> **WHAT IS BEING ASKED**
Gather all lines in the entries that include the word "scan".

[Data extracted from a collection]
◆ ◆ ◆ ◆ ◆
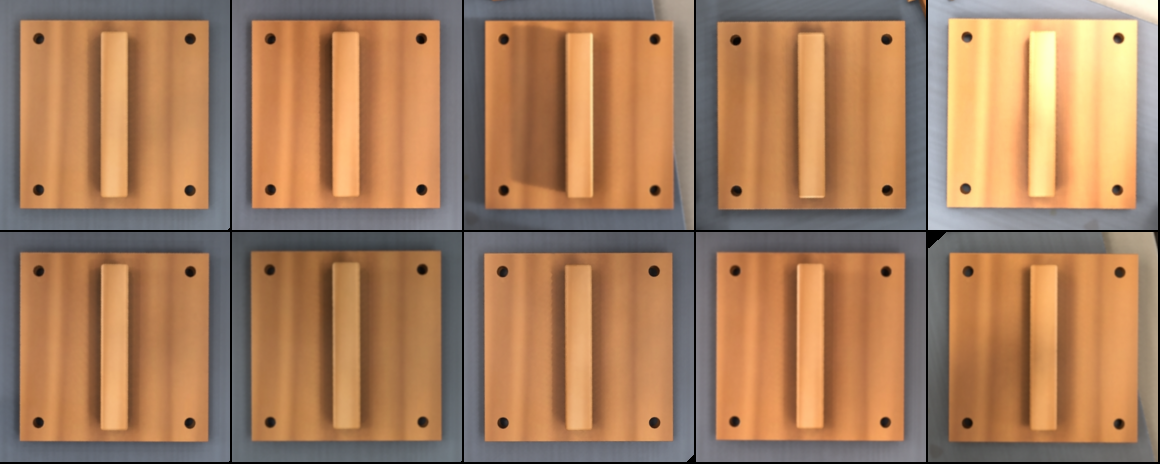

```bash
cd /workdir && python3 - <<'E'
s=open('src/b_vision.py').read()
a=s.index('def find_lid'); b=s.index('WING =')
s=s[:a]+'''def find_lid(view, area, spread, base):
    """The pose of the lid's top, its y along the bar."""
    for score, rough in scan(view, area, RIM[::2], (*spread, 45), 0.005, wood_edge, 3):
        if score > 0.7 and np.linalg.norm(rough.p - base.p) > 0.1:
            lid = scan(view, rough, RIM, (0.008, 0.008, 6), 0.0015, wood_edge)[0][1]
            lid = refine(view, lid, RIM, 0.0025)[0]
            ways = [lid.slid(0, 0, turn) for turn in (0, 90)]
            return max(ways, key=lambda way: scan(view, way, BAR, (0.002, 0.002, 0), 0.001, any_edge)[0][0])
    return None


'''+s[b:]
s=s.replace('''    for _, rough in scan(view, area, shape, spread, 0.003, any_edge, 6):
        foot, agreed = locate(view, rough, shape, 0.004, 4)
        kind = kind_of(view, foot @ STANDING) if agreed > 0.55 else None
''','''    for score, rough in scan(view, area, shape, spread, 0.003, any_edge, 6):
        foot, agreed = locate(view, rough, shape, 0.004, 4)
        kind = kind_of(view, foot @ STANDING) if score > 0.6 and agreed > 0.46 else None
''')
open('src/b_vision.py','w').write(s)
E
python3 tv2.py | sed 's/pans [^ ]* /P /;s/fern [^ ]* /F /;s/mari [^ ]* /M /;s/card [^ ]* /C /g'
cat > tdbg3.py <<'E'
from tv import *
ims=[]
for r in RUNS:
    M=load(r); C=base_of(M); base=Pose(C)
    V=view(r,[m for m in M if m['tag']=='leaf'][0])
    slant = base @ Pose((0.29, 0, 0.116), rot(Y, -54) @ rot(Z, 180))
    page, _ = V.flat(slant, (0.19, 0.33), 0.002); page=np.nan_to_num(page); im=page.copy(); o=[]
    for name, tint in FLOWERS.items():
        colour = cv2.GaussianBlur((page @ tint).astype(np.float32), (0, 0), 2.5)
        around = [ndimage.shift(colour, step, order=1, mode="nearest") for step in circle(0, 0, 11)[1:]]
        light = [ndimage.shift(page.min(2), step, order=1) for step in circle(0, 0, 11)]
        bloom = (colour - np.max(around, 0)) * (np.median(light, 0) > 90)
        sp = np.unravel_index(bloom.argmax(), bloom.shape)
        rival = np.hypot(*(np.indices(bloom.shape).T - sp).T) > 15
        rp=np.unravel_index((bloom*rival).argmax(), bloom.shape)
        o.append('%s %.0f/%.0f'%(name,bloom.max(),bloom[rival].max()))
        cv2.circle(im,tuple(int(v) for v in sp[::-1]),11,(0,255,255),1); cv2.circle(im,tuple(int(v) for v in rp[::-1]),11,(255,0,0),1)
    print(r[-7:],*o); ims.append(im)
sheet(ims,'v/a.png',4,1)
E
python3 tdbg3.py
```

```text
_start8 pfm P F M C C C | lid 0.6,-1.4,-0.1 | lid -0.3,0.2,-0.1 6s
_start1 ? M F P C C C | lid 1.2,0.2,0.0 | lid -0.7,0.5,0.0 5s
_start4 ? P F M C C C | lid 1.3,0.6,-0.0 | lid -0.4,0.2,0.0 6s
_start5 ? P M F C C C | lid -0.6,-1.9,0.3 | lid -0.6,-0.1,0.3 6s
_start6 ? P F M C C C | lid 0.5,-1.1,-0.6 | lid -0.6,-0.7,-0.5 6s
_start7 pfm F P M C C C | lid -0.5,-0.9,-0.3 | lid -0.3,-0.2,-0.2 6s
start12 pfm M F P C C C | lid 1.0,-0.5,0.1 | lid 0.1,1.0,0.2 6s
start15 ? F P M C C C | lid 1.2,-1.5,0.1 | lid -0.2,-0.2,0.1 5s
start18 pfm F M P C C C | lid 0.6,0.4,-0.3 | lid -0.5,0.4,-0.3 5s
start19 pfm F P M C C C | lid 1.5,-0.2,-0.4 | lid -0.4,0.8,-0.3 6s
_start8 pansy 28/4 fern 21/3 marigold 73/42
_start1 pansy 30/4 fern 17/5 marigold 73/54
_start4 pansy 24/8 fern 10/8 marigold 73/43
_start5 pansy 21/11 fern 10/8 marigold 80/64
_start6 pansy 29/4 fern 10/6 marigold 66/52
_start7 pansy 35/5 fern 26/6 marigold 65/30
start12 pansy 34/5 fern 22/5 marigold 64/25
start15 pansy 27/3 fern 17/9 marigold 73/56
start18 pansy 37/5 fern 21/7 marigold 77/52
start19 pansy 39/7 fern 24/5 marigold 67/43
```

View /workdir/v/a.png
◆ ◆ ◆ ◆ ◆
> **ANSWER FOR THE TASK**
    for score, rough in scan(view, area, RIM[::2], (*spread, 45), 0.005, wood_edge, 3):
            lid = scan(view, rough, RIM, (0.008, 0.008, 6), 0.0015, wood_edge)[0][1]
            return max(ways, key=lambda way: scan(view, way, BAR, (0.002, 0.002, 0), 0.001, any_edge)[0][0])
s=s.replace('''    for _, rough in scan(view, area, shape, spread, 0.003, any_edge, 6):
''','''    for score, rough in scan(view, area, shape, spread, 0.003, any_edge, 6):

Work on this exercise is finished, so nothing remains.